Even talking about hockey seems a little weird right now, with all that’s going on.

Rallying to help his adopted community, Riley and his Chiefs teammates fanned out in Chilliwack last week, chipping in where they could. The teenager found himself on a farm, cleaning out stables for horses. Other guys went to the Salvation Army, and as a group they joined forces with Chilliwack Minor Hockey for a two-night donation drive at the Chilliwack Coliseum.

“I thought we really stepped up and took care of people who needed our help,” he said. “We were a little scared for one of our coaches (Brad Rihela) and two of our teammates (Cole Savage and Dawson Good) who were in Abbotsford during the worst of the flooding, but we just tried to keep even keeled and do what we could to help.”

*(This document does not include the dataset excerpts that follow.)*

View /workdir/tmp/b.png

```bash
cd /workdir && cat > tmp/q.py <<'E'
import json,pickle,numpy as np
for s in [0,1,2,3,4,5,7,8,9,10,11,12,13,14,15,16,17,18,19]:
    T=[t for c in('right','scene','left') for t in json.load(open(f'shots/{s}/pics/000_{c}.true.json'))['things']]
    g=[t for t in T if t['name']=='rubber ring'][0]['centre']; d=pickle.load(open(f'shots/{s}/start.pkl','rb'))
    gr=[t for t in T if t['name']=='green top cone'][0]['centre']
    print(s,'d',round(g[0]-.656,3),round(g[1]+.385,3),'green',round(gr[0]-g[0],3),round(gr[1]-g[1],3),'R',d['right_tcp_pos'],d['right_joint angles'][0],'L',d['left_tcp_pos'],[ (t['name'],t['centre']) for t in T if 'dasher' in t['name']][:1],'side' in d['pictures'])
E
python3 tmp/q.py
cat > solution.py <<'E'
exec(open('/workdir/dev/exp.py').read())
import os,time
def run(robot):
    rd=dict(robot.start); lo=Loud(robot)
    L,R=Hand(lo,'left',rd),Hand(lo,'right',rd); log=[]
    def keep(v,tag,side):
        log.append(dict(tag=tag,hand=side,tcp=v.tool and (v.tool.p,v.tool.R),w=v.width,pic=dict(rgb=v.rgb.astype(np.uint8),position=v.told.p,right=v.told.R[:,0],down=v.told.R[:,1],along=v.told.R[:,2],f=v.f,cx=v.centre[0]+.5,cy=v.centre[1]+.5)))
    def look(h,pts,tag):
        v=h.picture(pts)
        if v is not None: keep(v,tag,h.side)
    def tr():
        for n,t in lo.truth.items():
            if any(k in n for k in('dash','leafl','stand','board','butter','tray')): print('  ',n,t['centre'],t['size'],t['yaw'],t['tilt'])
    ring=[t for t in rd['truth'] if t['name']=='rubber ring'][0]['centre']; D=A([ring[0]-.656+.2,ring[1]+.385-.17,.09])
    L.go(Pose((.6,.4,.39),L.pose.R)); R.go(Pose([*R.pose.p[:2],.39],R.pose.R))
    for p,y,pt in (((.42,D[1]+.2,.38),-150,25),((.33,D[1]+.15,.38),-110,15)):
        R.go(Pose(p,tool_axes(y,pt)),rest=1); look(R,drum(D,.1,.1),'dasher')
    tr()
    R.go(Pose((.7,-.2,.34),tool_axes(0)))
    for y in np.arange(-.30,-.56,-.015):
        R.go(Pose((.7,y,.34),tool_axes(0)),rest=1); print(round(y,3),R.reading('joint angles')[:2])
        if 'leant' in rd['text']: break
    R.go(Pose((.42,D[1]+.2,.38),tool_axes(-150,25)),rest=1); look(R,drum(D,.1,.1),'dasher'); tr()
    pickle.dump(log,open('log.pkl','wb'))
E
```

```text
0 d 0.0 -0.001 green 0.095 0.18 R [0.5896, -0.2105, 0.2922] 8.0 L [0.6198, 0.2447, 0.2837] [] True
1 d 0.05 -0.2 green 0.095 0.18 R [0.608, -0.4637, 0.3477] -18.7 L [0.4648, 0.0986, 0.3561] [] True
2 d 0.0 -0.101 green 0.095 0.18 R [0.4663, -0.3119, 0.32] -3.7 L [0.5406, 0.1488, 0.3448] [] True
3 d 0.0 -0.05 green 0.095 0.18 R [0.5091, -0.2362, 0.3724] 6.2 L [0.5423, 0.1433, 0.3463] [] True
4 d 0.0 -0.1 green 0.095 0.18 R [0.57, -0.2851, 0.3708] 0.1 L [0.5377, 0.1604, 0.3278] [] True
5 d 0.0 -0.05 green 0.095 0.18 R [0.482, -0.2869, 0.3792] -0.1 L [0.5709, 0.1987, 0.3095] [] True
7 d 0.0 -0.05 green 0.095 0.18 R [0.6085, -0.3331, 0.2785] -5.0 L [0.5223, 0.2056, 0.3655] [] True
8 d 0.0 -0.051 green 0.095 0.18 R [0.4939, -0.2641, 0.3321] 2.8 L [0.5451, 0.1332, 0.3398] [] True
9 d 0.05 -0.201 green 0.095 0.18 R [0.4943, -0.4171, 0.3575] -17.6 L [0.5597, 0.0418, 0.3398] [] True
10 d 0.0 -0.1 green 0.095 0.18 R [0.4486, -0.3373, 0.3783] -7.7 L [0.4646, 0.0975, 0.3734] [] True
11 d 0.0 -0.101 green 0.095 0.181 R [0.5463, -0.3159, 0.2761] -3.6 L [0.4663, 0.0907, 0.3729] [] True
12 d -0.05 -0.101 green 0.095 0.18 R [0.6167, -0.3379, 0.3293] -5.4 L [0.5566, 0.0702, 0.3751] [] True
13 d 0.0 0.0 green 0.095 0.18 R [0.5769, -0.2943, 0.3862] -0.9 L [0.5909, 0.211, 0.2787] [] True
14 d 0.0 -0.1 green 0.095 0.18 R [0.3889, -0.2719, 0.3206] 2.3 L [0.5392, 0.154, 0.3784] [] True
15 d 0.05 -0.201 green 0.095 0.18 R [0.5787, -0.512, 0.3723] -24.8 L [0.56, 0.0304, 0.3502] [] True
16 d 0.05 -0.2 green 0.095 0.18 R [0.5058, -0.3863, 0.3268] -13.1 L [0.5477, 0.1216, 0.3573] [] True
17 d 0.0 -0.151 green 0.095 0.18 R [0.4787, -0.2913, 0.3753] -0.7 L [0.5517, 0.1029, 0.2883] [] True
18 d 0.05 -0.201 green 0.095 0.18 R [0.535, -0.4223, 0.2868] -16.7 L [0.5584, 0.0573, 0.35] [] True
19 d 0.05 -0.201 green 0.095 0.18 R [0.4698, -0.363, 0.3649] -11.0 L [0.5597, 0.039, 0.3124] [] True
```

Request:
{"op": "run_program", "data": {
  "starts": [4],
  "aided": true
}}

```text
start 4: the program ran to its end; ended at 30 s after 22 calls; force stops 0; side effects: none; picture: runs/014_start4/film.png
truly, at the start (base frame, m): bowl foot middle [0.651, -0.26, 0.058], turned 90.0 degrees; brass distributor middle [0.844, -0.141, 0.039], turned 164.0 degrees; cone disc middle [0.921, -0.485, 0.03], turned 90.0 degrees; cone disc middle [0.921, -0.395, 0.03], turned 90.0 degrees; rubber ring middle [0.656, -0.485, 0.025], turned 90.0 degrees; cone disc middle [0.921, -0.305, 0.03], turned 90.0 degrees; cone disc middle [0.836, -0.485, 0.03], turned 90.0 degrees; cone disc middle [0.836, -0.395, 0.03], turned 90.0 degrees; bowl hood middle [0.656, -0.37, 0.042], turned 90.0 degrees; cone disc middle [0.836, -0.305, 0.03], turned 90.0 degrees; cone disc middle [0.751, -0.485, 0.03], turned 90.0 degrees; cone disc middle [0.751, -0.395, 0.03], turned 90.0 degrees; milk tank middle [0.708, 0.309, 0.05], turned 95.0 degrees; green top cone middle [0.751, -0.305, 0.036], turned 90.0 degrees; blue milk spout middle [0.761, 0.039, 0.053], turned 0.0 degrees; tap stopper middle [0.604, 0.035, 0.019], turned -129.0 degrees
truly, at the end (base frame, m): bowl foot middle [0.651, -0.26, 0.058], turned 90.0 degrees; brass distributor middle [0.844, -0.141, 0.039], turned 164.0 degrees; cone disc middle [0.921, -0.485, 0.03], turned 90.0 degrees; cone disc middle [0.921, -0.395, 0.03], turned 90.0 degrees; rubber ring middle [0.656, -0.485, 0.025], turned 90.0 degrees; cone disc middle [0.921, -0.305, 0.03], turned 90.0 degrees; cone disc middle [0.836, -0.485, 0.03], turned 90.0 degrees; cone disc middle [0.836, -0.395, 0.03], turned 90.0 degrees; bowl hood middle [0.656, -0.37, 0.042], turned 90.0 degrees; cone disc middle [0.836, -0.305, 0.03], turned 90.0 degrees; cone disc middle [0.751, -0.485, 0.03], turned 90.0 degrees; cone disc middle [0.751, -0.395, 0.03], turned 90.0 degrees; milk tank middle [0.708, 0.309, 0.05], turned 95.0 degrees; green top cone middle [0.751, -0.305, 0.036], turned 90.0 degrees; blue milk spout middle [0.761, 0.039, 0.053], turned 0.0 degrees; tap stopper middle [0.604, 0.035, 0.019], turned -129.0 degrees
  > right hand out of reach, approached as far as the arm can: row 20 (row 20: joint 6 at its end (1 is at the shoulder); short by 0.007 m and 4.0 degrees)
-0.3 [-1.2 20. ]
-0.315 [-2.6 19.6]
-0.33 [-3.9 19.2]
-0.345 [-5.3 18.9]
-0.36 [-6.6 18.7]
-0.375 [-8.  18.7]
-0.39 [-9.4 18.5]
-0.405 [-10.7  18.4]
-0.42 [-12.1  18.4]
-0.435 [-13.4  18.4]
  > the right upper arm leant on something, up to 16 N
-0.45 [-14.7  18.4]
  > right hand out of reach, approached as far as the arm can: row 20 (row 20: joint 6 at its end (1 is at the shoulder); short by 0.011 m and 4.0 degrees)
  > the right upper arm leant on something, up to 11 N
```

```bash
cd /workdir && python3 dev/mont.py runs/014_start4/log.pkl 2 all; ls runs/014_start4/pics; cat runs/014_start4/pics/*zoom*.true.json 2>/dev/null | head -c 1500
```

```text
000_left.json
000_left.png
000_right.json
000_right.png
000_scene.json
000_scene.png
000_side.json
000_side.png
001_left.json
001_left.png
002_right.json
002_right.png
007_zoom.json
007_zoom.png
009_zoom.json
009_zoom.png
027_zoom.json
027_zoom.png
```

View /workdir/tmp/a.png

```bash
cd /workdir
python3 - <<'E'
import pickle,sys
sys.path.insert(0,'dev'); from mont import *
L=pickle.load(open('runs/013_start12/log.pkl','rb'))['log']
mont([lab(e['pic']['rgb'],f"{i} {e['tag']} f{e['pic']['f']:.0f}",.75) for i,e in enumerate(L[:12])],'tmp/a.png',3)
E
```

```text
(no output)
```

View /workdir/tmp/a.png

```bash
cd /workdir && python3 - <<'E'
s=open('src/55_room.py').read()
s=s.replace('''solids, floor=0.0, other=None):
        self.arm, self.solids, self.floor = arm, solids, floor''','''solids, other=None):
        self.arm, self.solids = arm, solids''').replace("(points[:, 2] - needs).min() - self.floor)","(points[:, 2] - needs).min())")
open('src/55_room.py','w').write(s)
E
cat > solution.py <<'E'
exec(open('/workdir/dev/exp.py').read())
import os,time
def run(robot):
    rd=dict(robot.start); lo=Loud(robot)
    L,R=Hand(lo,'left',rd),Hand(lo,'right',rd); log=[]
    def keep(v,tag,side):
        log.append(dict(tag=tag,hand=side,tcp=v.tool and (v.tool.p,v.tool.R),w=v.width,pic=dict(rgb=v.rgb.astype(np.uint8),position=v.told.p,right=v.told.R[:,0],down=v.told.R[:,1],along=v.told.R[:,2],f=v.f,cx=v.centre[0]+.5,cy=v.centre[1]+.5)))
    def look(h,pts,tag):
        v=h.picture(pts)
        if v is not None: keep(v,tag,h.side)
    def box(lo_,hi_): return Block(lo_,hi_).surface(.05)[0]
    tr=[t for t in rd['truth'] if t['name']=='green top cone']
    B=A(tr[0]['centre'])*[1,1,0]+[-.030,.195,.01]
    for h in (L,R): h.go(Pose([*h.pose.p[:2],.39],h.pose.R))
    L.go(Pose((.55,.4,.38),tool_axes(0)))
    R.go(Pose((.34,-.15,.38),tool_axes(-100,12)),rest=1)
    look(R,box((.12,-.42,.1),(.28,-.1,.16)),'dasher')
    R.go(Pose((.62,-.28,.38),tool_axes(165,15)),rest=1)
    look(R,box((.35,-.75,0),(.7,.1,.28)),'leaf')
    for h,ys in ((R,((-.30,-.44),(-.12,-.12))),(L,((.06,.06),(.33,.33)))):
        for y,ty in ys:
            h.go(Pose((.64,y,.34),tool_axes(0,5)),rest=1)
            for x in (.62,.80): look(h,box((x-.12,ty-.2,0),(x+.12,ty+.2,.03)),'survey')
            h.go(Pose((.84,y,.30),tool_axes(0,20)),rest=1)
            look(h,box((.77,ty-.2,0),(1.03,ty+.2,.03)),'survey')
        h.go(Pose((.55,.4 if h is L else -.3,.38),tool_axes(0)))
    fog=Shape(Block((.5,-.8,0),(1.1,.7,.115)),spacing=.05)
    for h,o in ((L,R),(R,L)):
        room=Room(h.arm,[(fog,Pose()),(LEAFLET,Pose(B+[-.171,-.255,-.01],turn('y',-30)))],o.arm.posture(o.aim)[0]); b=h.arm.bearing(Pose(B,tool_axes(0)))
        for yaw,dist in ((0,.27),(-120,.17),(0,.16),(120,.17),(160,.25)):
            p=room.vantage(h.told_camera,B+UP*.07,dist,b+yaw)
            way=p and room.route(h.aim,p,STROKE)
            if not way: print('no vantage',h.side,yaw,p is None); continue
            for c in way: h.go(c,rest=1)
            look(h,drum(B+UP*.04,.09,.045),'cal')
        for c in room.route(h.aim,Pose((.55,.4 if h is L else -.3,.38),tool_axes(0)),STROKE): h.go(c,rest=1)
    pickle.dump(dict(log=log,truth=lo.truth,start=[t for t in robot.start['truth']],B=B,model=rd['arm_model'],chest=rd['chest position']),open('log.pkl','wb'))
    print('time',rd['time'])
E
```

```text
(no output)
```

Hailing from Rochester, New York, the worst weather event Riley had experienced before this was a blizzard that kept him home from school for two weeks.

“But nothing like this,” he said. “It definitely wasn’t anything we were expecting.”

The Chiefs were due to hit the road this weekend for road games at Prince George and West Kelowna, but the BCHL has postponed those matches. Instead, Chilliwack gets a home game Saturday night (7:15 p.m. start), hosting the Coquitlam Express at the Chilliwack Coliseum.